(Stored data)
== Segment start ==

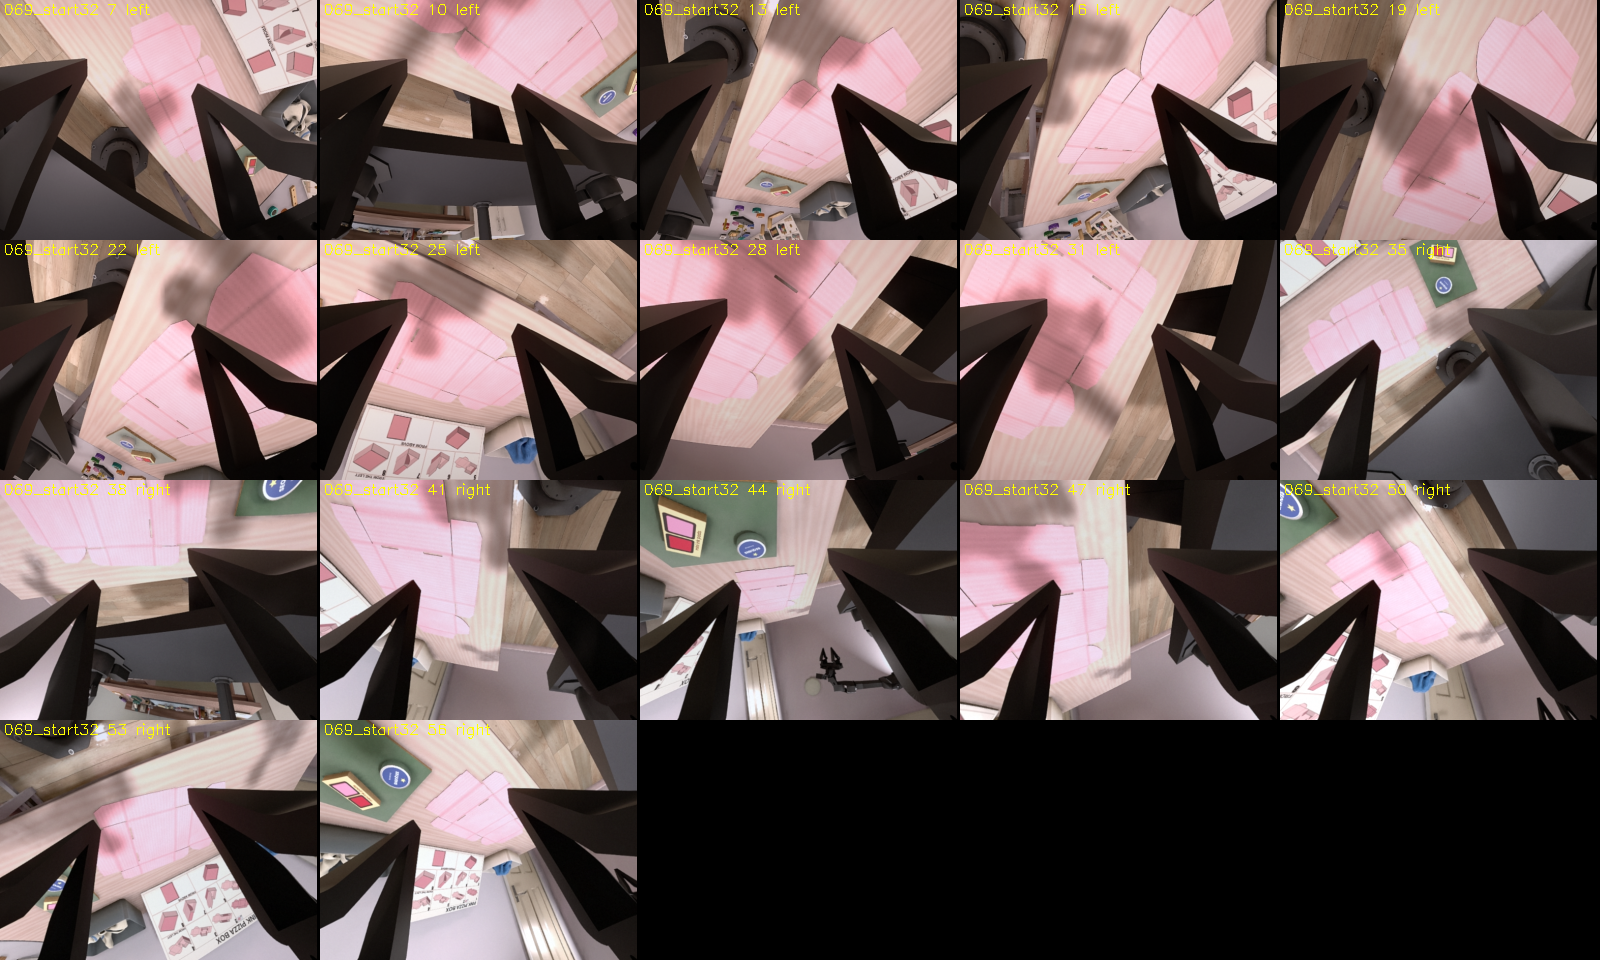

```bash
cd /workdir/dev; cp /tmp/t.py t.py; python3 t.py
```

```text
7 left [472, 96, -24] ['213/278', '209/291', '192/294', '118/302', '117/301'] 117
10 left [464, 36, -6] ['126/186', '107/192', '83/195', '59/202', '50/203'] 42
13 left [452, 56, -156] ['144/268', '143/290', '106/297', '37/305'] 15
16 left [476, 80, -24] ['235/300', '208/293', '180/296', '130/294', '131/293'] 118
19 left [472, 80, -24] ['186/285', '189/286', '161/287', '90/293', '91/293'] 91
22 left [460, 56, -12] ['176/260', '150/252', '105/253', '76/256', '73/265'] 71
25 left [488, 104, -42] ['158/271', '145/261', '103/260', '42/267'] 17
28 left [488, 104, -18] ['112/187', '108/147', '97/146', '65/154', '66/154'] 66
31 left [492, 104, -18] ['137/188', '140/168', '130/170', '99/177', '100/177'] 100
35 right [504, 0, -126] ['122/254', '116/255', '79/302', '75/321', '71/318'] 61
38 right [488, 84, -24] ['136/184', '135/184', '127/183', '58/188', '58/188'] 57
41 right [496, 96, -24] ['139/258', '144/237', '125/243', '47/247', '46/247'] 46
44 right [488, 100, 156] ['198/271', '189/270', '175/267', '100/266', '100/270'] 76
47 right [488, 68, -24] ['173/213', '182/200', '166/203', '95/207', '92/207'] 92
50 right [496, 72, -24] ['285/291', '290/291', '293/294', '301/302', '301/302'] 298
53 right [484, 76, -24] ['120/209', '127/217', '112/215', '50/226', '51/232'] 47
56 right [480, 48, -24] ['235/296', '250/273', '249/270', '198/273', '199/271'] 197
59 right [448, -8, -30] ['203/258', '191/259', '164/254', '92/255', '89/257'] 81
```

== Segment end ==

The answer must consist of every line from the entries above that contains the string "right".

35 right [504, 0, -126] ['122/254', '116/255', '79/302', '75/321', '71/318'] 61
38 right [488, 84, -24] ['136/184', '135/184', '127/183', '58/188', '58/188'] 57
41 right [496, 96, -24] ['139/258', '144/237', '125/243', '47/247', '46/247'] 46
44 right [488, 100, 156] ['198/271', '189/270', '175/267', '100/266', '100/270'] 76
47 right [488, 68, -24] ['173/213', '182/200', '166/203', '95/207', '92/207'] 92
50 right [496, 72, -24] ['285/291', '290/291', '293/294', '301/302', '301/302'] 298
53 right [484, 76, -24] ['120/209', '127/217', '112/215', '50/226', '51/232'] 47
56 right [480, 48, -24] ['235/296', '250/273', '249/270', '198/273', '199/271'] 197
59 right [448, -8, -30] ['203/258', '191/259', '164/254', '92/255', '89/257'] 81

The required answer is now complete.